What Lies

Monday, April 16, 2018
Blog Posts

April 16, 2018

by Melissa McGill

On a cold January day, I walked into Francis Chapel at Myers Park United Methodist Church ready to take on racism with a diverse group of 90 others from our church, including many involved with our Racial Reconciliation group, friends from South Tryon Community Church and others from the community.

In the five weeks that followed, we worked through the What LIES Between Us curriculum, from Brownicity facilitated by co-creator Dr. Lucretia Berry. Brownicity, pronounced like ‘ethnicity,’ is “a combination of the words ‘brown’ and ‘ethnicity.’ Brown represents melanin, the pigment we all have. Ethnicity refers to ‘that which we have in common.’ Essentially, we are all hues of brown.”  In the What LIES Between Us workbook, Dr. Berry explains, “This journey, grounded in Romans 12:2, is not about affirming an ‘I’m not a racist’ status. Instead, we gained a solid beginning to what will be a life-long journey of dismantling race/racism, a man-made construct that fundamentally opposes what God finds good, pleasing and complete.”

With hour and a half sessions on Sunday afternoons and two hours of homework each week, we uncovered the lies that the race narrative tells us. Through a compilation of video lessons, podcasts, TED talks, and articles, including one from Myers Park United Methodist Senior Minister Dr. Howell, we educated ourselves on the history of race in America, challenged assumptions of the biology of race, examined our own implicit bias, unpacked white privilege and explored the power dynamics involved in systemic racism.

If it sounds like a lot, it was.

We all come to a conversation on race with many opinions, many of which are unexamined and uneducated. This course is about giving people to the tools and resources to educate themselves on the realities of racism and empower them to recognize and combat it in their own communities. In the early weeks, we watched videos and listened to lectures to learn but in later weeks, we broke into small groups to discuss what we had learned together, with one rule. If you didn’t do the homework, you were only allowed to listen in small group discussions because the material is so transformational. Dr. Berry shared that you really can tell by the way a person spoke whether or not he or she had done the week’s work so they instituted the rule to keep the conversations on track.
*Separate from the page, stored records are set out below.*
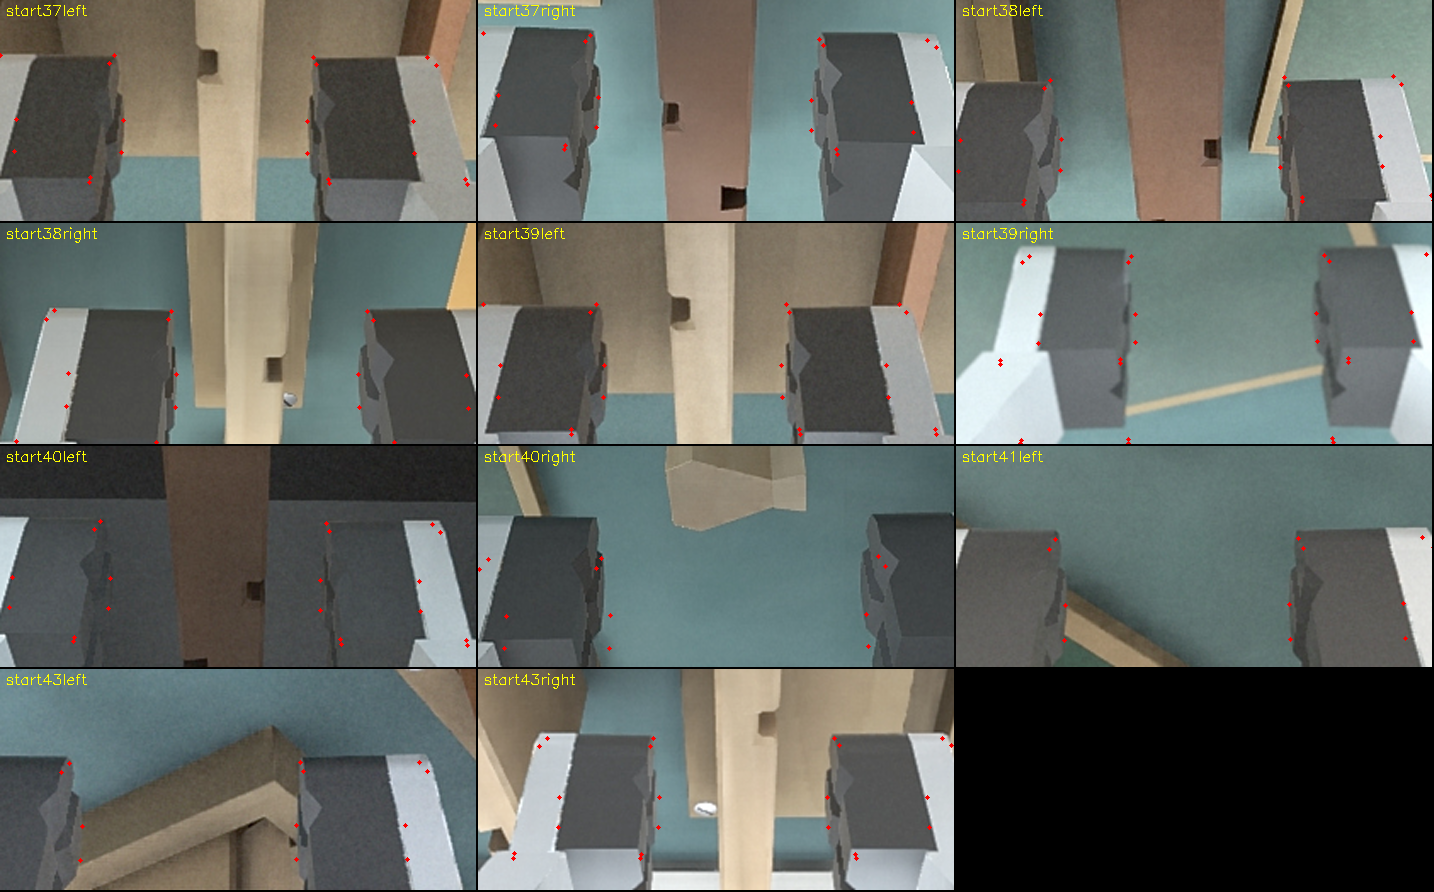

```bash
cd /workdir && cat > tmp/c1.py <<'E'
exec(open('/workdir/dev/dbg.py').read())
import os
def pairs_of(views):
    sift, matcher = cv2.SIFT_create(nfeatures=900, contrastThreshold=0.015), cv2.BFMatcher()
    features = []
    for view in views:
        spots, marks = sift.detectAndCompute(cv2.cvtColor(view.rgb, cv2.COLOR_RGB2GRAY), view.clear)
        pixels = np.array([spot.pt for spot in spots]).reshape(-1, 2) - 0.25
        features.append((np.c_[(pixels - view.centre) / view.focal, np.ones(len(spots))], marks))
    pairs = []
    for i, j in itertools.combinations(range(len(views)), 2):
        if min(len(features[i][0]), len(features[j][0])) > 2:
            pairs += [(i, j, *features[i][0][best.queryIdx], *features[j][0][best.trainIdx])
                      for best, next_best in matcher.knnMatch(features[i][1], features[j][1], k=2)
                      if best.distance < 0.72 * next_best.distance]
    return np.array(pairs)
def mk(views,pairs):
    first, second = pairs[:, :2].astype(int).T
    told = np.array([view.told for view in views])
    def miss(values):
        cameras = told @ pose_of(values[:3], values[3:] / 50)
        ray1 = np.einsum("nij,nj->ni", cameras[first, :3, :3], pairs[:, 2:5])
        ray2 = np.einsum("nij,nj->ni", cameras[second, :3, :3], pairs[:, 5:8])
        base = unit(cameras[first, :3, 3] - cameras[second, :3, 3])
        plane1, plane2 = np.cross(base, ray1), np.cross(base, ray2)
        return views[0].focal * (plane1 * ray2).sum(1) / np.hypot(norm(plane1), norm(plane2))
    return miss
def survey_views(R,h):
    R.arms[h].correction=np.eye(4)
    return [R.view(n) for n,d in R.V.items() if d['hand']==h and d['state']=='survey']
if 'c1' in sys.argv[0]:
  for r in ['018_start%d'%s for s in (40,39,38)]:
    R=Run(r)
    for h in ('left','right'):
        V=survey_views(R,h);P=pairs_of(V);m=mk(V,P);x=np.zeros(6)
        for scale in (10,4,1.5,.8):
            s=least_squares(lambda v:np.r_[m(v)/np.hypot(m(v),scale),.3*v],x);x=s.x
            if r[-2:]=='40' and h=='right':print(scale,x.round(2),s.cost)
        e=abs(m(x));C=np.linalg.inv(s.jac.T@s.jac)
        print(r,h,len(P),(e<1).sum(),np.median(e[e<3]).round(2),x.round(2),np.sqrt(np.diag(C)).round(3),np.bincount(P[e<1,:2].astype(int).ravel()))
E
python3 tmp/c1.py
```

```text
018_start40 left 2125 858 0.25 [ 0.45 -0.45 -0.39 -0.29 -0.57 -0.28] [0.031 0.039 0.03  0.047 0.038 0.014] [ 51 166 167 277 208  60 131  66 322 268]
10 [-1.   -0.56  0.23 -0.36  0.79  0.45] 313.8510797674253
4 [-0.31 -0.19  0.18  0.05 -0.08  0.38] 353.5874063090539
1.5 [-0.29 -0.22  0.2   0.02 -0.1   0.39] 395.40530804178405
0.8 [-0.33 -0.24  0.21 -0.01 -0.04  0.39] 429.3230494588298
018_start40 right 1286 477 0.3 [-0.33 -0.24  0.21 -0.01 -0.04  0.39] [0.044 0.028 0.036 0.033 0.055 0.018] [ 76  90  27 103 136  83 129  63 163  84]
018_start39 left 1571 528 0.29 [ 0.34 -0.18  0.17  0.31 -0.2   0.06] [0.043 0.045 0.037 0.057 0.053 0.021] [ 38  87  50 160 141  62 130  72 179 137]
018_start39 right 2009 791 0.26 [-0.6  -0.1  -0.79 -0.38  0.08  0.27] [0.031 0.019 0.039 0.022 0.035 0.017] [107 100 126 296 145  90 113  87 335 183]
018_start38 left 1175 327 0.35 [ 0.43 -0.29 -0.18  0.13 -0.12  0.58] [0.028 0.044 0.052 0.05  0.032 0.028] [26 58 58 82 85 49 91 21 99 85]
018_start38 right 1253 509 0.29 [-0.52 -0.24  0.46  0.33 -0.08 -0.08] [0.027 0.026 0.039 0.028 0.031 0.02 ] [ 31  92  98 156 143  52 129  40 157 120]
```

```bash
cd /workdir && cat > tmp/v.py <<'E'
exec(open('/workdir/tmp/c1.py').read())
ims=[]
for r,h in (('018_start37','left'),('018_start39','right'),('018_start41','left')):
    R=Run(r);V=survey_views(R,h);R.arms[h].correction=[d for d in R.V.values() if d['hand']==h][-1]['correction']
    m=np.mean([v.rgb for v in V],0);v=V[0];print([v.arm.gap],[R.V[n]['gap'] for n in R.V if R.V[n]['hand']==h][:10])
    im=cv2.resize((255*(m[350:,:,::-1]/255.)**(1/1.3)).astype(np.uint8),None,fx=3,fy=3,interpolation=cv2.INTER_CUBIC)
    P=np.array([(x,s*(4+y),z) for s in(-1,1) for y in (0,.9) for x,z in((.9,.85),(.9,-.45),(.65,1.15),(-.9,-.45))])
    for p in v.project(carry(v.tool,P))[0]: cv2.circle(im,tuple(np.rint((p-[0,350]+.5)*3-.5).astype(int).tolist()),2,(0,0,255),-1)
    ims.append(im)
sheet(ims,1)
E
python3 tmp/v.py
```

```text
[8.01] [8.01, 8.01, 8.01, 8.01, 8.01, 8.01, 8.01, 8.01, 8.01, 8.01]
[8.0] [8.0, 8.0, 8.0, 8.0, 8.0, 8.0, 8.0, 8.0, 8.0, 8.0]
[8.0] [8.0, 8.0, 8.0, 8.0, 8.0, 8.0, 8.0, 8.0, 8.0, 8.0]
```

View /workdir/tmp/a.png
One of my favorite moments of the class was a group activity entitled Sound of Love, led by Micaila Ayorinde Milburn-Thomas, one of the class facilitators. Together, the class brainstormed phrases of what would make the world a more beautiful place, what one thing brought us here to this workshop to weave together into a “soul song.”

Our larger group split into four groups each with a refrain – “understanding,” “equip to heal,” “fairness and equity,” and “for the future, for the children” - all underscored with the rhythm of a heartbeat. Once we got our rhythm, the facilitators started shouting disruptions, clanging cymbals, beating drums. After a second of shock, each group picked back up on their own refrain despite the distraction. We didn’t let the chaos drown out the message. As I realized what was happening, I blocked out everything but the words I had been tasked to sing, focusing intently on them and voices of those next to me singing the same thing. It was a powerful reminder that our steady voices speaking love and equality are most needed when the clanging of the world feels the loudest.

The final chapter is entitled “After Amen” and explores what we will do next – how we will “put feet to our prayers – to actively and intentionally create change.” It’s not an end, it’s a beginning of a journey to educate ourselves on the realities of racism and to take action against it, in our community, our social circles and in ourselves.

We ended each class with the following benediction: “May we be people of peace, with voices of hope, doing the hard work of love.”

Melissa McGill is the assistant director of communications at Myers Park UMC in Charlotte.